The FanFair Alliance has been campaigning for better regulation of the ticketing aftermarket and in March, Keir Starmer added a pledge to cap ticket resale prices to Labour’s manifesto. “What we’re hoping is that by making the ticketing market more transparent and offering better communications, that will make a big difference [to online ticketing fraud],” Adam Webb from the FanFair Alliance says. “We all need to resell a ticket at some point. So you need to make it clear to people where they can do that.”

When the cost of living is unbearably high, gig tickets are a treat – and losing a few hundred pounds can be devastating to a person’s finances. “Most people think fraud is just a financial loss,” Whittaker says heavily. “Actually, what we know very well is you have what’s called secondary victimisation: which is the personal loss to the individual.” In my case, it’s minor – the feeling of having been an idiot and the hot flush of guilt that my friend lost money because of me – but when larger sums or romance scams (in which people are tricked into falling in love with a phantom and then rinsed for cash) are involved, it can be devastating.

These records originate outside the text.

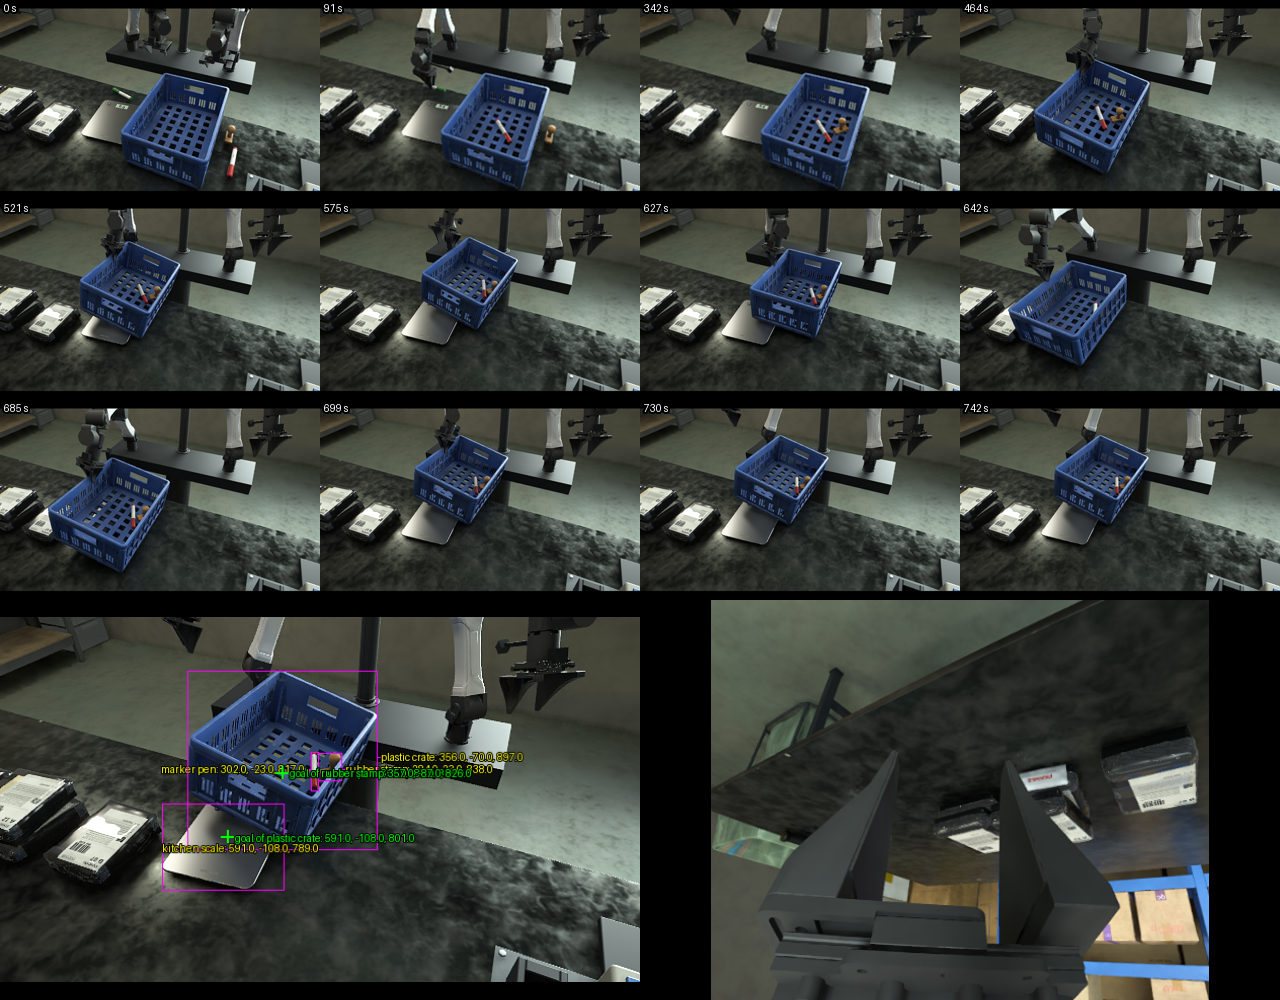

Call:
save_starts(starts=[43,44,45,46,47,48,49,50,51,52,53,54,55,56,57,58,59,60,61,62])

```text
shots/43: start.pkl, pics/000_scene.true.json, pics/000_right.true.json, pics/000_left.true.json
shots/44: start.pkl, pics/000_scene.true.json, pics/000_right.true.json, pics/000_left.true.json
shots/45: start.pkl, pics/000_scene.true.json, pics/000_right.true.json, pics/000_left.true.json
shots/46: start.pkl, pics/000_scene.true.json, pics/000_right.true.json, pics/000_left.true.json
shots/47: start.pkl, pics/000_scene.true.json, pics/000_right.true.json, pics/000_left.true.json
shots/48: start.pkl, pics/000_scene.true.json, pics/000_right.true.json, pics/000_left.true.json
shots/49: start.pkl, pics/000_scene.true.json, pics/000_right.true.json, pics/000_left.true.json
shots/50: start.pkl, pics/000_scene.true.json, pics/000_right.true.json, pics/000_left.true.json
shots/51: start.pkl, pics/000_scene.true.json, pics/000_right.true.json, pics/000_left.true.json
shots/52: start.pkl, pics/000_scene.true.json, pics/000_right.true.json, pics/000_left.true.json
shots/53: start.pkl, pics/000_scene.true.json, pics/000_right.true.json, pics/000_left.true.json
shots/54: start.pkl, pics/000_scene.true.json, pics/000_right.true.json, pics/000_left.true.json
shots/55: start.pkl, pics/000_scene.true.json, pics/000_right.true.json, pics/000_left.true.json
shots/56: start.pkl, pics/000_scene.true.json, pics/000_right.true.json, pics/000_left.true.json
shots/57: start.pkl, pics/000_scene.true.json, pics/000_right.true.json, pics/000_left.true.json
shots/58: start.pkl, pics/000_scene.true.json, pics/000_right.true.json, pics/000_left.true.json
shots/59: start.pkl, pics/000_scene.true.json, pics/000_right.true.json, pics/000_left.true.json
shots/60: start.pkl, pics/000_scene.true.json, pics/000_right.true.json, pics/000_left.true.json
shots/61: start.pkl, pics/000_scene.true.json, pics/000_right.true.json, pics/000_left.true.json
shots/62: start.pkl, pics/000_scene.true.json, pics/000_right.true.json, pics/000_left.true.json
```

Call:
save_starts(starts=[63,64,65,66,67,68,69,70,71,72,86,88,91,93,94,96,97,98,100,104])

So for now, the best I can tell you is this: don’t trust anyone. If a friend offers you tickets over a messaging platform, pick up the phone and call them to check that it’s true. Double-check bank details, double-check ticket T&Cs. If anything feels weird, call it off. Never buy from a stranger unless you’re doing it via a legitimate resale site. I’m still keeping an eye out for legit Coldplay tickets for Mike’s mum (Chris! Call me!) because she’s a victim too – the promise of seeing a much-loved band dangled in front of her and then lost. It’s a relatively minor fraud but its tiny ripple effects keep on rippling. And until the huge companies that have the power to deal with these kinds of crimes actually make some changes, the responsibility, regrettably, lies with you.